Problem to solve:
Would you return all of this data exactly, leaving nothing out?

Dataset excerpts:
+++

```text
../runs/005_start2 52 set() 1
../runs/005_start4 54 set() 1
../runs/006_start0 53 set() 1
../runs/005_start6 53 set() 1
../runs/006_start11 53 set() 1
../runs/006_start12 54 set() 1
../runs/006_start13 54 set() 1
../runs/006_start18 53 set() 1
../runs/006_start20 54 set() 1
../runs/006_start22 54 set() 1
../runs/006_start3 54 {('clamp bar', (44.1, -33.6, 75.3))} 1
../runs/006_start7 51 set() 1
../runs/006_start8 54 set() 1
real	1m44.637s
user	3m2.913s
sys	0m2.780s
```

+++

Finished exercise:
```text
../runs/005_start2 52 set() 1
../runs/005_start4 54 set() 1
../runs/006_start0 53 set() 1
../runs/005_start6 53 set() 1
../runs/006_start11 53 set() 1
../runs/006_start12 54 set() 1
../runs/006_start13 54 set() 1
../runs/006_start18 53 set() 1
../runs/006_start20 54 set() 1
../runs/006_start22 54 set() 1
../runs/006_start3 54 {('clamp bar', (44.1, -33.6, 75.3))} 1
../runs/006_start7 51 set() 1
../runs/006_start8 54 set() 1
real	1m44.637s
user	3m2.913s
sys	0m2.780s
```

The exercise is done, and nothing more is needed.